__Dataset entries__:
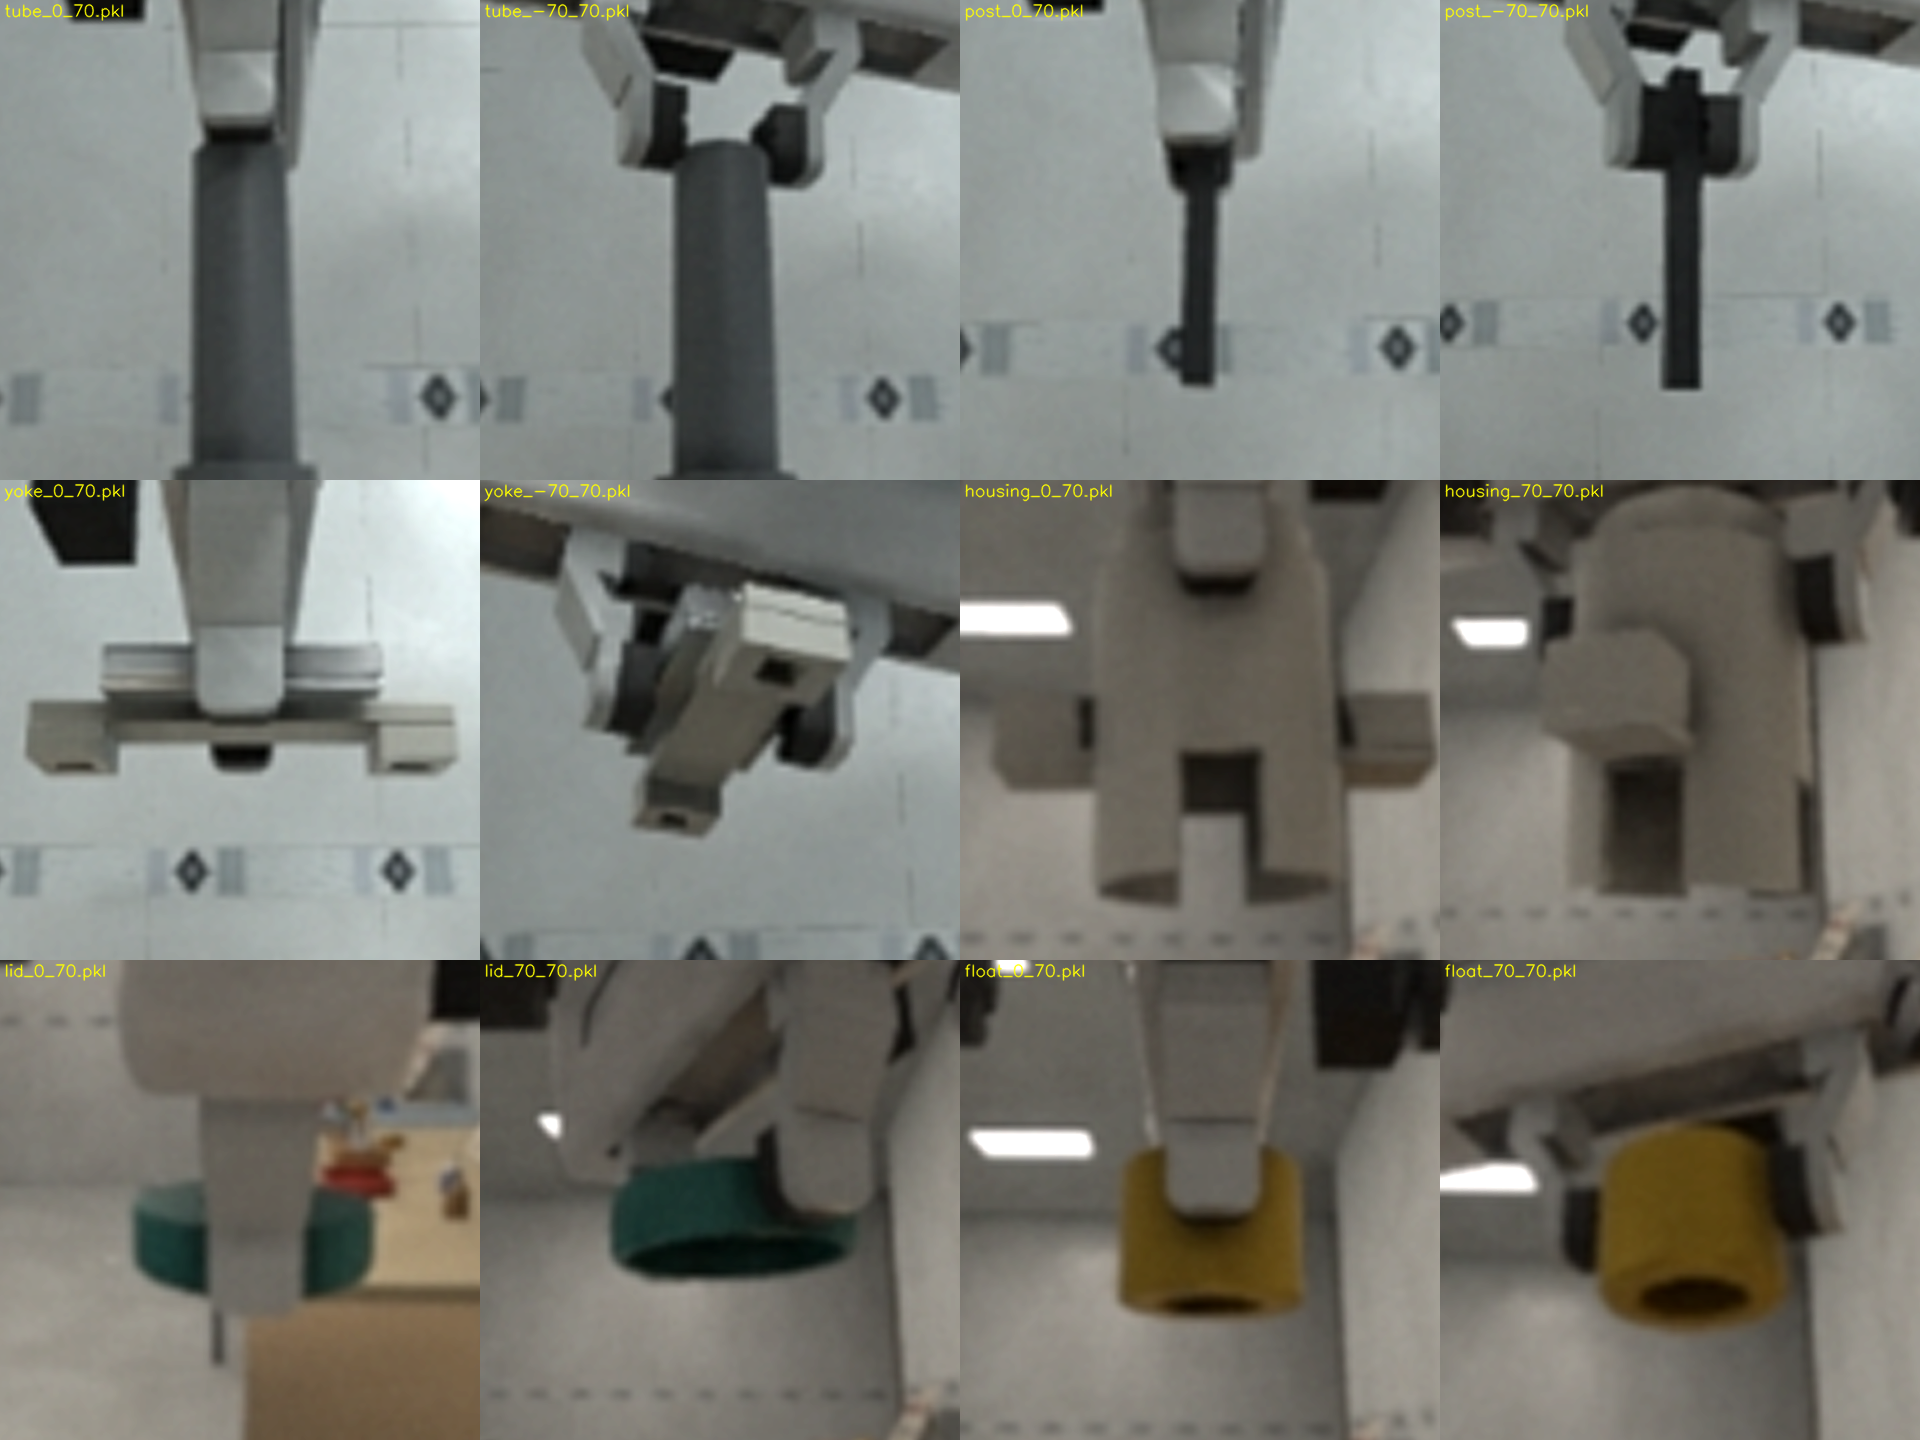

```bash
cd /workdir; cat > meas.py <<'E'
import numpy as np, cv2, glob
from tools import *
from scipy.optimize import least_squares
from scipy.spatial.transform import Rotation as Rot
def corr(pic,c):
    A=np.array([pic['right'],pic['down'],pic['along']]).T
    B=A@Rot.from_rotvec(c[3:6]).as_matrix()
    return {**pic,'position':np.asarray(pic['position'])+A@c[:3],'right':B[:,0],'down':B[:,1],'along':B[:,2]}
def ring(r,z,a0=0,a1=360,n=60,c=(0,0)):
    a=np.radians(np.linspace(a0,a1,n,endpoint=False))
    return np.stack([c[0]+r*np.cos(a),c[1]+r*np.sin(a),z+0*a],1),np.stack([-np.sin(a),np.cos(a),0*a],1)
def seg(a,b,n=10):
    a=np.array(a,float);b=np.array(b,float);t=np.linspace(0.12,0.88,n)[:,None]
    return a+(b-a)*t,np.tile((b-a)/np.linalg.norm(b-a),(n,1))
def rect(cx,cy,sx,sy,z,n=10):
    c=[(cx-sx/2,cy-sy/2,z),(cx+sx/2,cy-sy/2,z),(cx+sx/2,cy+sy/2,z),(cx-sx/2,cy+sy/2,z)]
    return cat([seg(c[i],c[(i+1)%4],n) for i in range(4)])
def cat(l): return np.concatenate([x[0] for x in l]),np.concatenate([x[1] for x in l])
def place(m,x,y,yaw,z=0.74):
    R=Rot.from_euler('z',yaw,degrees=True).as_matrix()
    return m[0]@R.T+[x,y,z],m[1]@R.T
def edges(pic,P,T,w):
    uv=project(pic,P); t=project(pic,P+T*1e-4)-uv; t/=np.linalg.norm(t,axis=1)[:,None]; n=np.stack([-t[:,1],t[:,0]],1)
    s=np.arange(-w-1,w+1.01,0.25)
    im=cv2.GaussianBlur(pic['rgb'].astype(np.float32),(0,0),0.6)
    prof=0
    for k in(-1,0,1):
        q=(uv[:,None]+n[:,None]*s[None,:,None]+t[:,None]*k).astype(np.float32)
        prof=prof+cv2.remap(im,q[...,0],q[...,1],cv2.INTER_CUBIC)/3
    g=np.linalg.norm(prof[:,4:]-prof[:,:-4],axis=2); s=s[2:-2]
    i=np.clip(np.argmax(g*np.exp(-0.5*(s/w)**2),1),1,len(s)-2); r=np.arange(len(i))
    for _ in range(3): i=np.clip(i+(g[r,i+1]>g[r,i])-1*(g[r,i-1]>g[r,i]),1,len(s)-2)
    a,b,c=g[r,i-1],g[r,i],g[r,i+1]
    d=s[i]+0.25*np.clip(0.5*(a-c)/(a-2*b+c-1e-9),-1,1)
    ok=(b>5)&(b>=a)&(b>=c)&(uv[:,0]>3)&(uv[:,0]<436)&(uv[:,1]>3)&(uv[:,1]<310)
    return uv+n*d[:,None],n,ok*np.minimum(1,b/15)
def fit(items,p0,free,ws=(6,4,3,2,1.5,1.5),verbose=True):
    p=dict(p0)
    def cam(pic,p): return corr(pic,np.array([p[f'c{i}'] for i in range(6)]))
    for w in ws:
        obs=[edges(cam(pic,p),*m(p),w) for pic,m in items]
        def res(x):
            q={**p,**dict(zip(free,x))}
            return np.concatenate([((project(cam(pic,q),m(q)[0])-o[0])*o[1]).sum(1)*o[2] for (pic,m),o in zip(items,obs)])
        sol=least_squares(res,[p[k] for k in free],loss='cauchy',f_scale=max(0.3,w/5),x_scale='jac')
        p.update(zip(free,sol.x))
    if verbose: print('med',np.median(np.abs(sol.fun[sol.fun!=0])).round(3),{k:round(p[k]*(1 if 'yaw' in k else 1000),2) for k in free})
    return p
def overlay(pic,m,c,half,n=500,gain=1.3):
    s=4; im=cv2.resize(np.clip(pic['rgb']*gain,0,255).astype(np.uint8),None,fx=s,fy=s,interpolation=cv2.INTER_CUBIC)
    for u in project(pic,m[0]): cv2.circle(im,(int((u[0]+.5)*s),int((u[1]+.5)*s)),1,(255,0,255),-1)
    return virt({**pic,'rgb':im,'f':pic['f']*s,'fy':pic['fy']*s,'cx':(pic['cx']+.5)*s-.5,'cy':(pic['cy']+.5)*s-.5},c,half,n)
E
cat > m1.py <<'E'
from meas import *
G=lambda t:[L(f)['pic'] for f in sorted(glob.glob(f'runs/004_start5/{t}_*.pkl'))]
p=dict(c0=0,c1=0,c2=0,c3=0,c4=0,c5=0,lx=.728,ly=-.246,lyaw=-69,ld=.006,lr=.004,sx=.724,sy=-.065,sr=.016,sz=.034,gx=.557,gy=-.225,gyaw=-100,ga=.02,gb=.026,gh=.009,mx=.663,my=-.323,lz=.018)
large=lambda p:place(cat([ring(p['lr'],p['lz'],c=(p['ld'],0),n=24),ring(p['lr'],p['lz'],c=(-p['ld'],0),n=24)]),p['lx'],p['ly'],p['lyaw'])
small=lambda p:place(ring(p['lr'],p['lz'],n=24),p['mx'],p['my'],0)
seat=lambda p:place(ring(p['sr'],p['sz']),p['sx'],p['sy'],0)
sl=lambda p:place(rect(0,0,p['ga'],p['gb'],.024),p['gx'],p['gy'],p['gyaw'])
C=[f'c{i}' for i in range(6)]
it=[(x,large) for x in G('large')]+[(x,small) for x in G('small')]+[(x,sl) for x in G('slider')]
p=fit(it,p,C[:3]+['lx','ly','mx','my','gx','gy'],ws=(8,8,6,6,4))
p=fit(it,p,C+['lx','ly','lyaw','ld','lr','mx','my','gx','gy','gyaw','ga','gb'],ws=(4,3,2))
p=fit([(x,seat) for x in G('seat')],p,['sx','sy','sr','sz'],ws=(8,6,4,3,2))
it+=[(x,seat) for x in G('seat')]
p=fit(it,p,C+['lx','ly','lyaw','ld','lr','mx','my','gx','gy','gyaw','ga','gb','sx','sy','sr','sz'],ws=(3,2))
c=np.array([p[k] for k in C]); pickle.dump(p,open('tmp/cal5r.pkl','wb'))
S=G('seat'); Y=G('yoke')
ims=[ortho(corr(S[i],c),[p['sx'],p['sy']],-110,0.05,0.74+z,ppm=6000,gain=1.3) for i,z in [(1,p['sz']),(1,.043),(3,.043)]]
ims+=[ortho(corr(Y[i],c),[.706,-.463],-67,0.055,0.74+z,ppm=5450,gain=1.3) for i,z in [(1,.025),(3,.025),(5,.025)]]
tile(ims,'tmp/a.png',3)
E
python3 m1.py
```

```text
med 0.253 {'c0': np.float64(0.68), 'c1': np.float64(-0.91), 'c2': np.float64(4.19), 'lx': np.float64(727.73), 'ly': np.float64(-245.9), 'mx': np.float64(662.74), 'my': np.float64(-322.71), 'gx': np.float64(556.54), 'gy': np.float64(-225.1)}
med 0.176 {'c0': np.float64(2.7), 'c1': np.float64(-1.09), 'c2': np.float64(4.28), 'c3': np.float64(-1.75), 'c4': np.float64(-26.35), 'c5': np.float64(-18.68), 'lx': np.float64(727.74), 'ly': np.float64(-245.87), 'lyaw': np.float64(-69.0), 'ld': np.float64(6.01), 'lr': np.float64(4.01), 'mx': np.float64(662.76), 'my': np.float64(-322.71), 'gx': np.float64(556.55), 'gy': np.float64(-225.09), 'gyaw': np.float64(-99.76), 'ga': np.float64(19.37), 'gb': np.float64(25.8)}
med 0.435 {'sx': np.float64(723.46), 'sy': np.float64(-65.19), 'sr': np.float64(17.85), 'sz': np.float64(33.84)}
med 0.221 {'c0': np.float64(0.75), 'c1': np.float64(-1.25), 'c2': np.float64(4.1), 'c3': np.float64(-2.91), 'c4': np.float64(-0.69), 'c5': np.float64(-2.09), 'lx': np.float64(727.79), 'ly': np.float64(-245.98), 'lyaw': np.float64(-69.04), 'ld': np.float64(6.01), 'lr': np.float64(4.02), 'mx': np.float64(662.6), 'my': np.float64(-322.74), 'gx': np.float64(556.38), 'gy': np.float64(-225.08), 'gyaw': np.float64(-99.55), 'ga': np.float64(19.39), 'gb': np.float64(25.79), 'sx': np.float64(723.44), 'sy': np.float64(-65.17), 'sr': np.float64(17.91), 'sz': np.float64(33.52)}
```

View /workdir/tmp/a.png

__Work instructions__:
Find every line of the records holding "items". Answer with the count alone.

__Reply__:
3